いやいや、変な方に考えてはダメですわ!きっと捜索隊の方達が見つけてくれるはず。そうでないなら、、最終手段に出るまでですわ。
『ていうか、東夜も一体どこへいったんですの………まさか、、探しに戻ってたりとかしてないですわよね?』
棟内をくまなく探し回るも、東夜らしき人は見当たらない。いや、全員が広間に集合しているはずだから、そもそも現在棟内に誰かいること自体がおかしなことではあるのだが。広間では先ほど点呼がとられていたから、おそらく広間の大衆の中には東夜はいない。そうなると早く帰ってきて既に宿泊棟に戻っているか、もしくは来夢を捜しに森の中を進んでいったのかの二択になってしまう。
ガサッ……
ふと、女子トイレの方から物音がした。話し声も聞こえる。もちろん東夜ではないだろうが、付近に寄って聞き耳をたてて、、
「ど、どうするのよ!ゆっちんの所為じゃん!!」
「あ、あたしは悪くない!!あたしは、ただ、、あいつがちょっと痛い目見ればいいって………でもさっちゃんもやろうって言ってたじゃん!!」
「ね、ねぇ、もう先生に言って詳しい場所言おうよ……青海川さん、落ちちゃったんだよ?早く助けなきゃ………」
「し、知らないわよあいつなんか!芳樹くんと、仲良いアピールするから!あ、あたしだって……」
なんの、、話をしているんですの?落とした?あたしは悪くない?何を言って………
「でも!出雲崎くんが証拠持ってるし、、やっぱり言おうよ!」
「なに?あいつにビビってんの?」
「だって……さっきの出雲崎くん、すごく怖かったし……」
「………………」
「証拠持ってるのは事実だしさ、実際見られてるし、、もう言いにいこうよ……ね、ゆっちん……」
ゆっちんって、同じクラスの見附柚子ちゃんのこと?あの、来夢がムダ毛女とか裏で呼んでたあの子ですの?証拠って、何の?
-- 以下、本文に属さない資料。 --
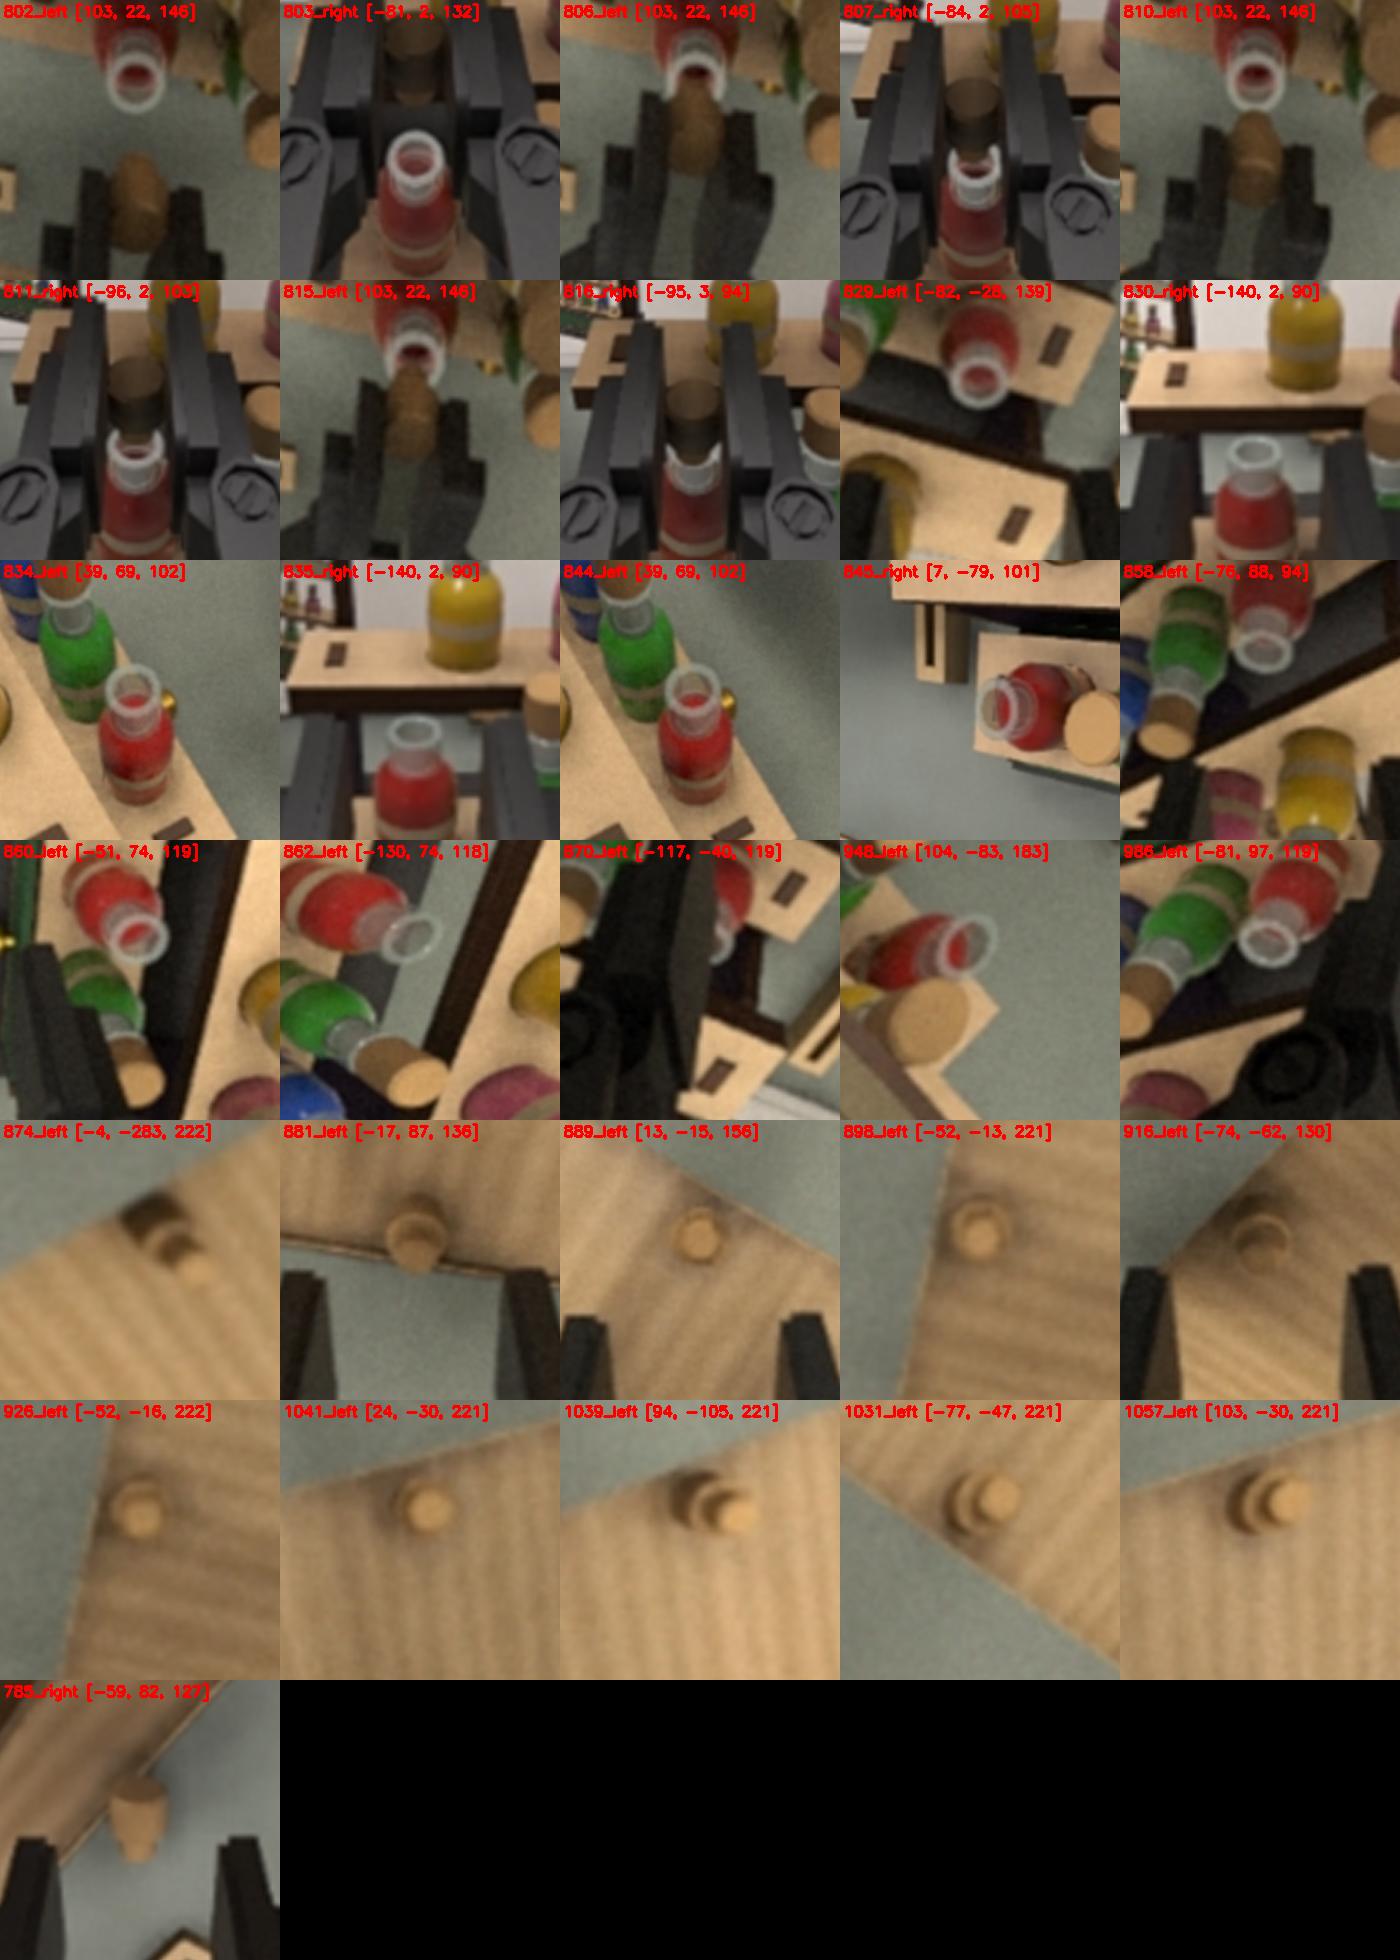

そこまで考えて女子たちがトイレから出ようとしていることに気づく。すかさず給湯室に隠れて様子を確認するが、柚子ちゃんが出てこないことに気づいた。見ると他の3人の女子は柚子ちゃんの班の子たちで、皆沈んだ表情をしている。どうやら何か言われたらしい。それに、東夜がどうのこうのって…
その柚子ちゃんはまだ手を洗っているらしい。水の流れる音が外まで聞こえる。
「ああ、くそ、あたしなんであんな………助けるべきだった?いや、あたしは悪くないあたしは悪くない悪くない悪くない悪くない。あああああああああ!!!なんで、なんで!あの時はどうかしてて、、あたしは!!悪くない悪くない悪くない悪くない悪くない悪くない悪くない悪くない悪くない悪くない悪くない悪くない悪くない悪くない悪くない悪くない悪くない悪くない悪くない悪くない悪くない悪くない悪くない悪くない悪くない悪くない悪くない悪くない悪くない悪くない悪くない悪くない悪くない悪くない悪くない悪くない悪くない悪くない悪くない」
『な!?』
狂ったように柚子ちゃんが叫ぶ声が聞こえる。すかさずトイレに入ると、そこには水を出したまま手をかきむしる見附柚子の姿があった。
………
………………
…………………………
『い、、痛った……う、いてぇ…。折れたかな……』
『そう簡単には折れぬよ来夢』
『く、ククリ!?』
目を開けるとそこには顔を覗き込むククリの姿があった。いまいち状況が飲み込めなかったものの、周囲を見渡すことによって現状を理解した。
『……赤い』
そこは、真紅の部屋。真っ赤な木々に覆われた小さな空間に、僕とククリの2人が立っている。血のような赤い葉をつけた木々はゴォォという風を受けて不気味に揺れている。霧も少し立ち込め、今にも何か化けて出そうな、そんな心霊スポットが完成していた。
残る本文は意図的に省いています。